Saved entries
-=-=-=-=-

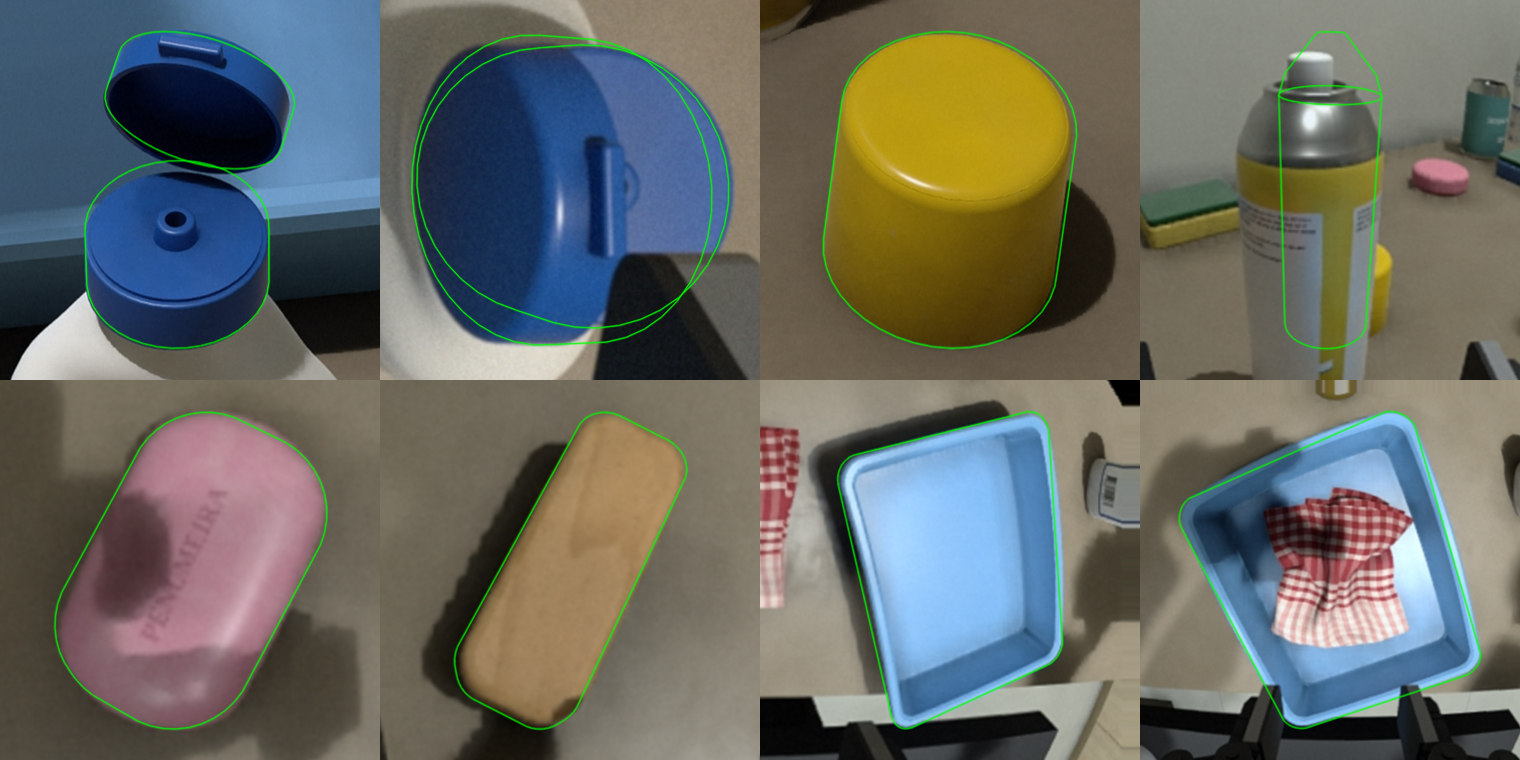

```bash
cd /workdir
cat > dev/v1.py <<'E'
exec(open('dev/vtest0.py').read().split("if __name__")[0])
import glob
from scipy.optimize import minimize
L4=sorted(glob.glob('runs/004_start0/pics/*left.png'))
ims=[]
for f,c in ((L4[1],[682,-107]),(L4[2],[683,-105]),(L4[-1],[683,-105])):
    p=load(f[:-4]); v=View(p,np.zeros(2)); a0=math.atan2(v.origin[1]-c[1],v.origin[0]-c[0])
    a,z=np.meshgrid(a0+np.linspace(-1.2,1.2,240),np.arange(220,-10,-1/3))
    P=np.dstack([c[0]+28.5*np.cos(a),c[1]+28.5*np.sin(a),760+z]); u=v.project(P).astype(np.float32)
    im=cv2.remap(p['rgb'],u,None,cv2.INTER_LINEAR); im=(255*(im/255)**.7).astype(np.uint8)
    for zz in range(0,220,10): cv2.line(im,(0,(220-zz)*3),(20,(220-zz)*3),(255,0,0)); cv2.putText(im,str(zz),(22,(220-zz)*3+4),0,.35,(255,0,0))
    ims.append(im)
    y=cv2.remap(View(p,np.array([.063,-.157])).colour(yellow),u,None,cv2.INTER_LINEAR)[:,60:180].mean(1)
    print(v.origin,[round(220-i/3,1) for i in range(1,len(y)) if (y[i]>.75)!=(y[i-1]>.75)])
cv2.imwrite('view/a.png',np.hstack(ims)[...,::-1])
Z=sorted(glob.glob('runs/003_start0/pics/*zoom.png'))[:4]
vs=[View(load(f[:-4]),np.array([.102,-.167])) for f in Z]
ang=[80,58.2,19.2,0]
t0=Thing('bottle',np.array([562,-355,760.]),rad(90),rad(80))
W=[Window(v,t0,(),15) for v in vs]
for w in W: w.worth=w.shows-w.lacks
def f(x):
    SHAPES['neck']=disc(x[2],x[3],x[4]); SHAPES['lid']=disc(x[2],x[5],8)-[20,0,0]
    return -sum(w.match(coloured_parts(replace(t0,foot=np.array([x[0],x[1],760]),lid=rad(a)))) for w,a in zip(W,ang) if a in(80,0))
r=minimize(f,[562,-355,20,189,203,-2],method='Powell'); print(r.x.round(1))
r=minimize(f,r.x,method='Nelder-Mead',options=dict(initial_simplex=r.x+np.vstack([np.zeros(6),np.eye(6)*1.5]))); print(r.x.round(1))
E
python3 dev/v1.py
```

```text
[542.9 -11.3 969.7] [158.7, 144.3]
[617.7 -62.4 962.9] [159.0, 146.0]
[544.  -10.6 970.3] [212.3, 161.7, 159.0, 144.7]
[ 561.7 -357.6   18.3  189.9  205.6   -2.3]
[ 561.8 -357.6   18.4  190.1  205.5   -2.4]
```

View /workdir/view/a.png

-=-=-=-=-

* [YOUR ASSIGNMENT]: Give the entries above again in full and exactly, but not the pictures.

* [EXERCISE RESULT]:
```bash
cd /workdir
cat > dev/v1.py <<'E'
exec(open('dev/vtest0.py').read().split("if __name__")[0])
import glob
from scipy.optimize import minimize
L4=sorted(glob.glob('runs/004_start0/pics/*left.png'))
ims=[]
for f,c in ((L4[1],[682,-107]),(L4[2],[683,-105]),(L4[-1],[683,-105])):
    p=load(f[:-4]); v=View(p,np.zeros(2)); a0=math.atan2(v.origin[1]-c[1],v.origin[0]-c[0])
    a,z=np.meshgrid(a0+np.linspace(-1.2,1.2,240),np.arange(220,-10,-1/3))
    P=np.dstack([c[0]+28.5*np.cos(a),c[1]+28.5*np.sin(a),760+z]); u=v.project(P).astype(np.float32)
    im=cv2.remap(p['rgb'],u,None,cv2.INTER_LINEAR); im=(255*(im/255)**.7).astype(np.uint8)
    for zz in range(0,220,10): cv2.line(im,(0,(220-zz)*3),(20,(220-zz)*3),(255,0,0)); cv2.putText(im,str(zz),(22,(220-zz)*3+4),0,.35,(255,0,0))
    ims.append(im)
    y=cv2.remap(View(p,np.array([.063,-.157])).colour(yellow),u,None,cv2.INTER_LINEAR)[:,60:180].mean(1)
    print(v.origin,[round(220-i/3,1) for i in range(1,len(y)) if (y[i]>.75)!=(y[i-1]>.75)])
cv2.imwrite('view/a.png',np.hstack(ims)[...,::-1])
Z=sorted(glob.glob('runs/003_start0/pics/*zoom.png'))[:4]
vs=[View(load(f[:-4]),np.array([.102,-.167])) for f in Z]
ang=[80,58.2,19.2,0]
t0=Thing('bottle',np.array([562,-355,760.]),rad(90),rad(80))
W=[Window(v,t0,(),15) for v in vs]
for w in W: w.worth=w.shows-w.lacks
def f(x):
    SHAPES['neck']=disc(x[2],x[3],x[4]); SHAPES['lid']=disc(x[2],x[5],8)-[20,0,0]
    return -sum(w.match(coloured_parts(replace(t0,foot=np.array([x[0],x[1],760]),lid=rad(a)))) for w,a in zip(W,ang) if a in(80,0))
r=minimize(f,[562,-355,20,189,203,-2],method='Powell'); print(r.x.round(1))
r=minimize(f,r.x,method='Nelder-Mead',options=dict(initial_simplex=r.x+np.vstack([np.zeros(6),np.eye(6)*1.5]))); print(r.x.round(1))
E
python3 dev/v1.py
```

```text
[542.9 -11.3 969.7] [158.7, 144.3]
[617.7 -62.4 962.9] [159.0, 146.0]
[544.  -10.6 970.3] [212.3, 161.7, 159.0, 144.7]
[ 561.7 -357.6   18.3  189.9  205.6   -2.3]
[ 561.8 -357.6   18.4  190.1  205.5   -2.4]
```

View /workdir/view/a.png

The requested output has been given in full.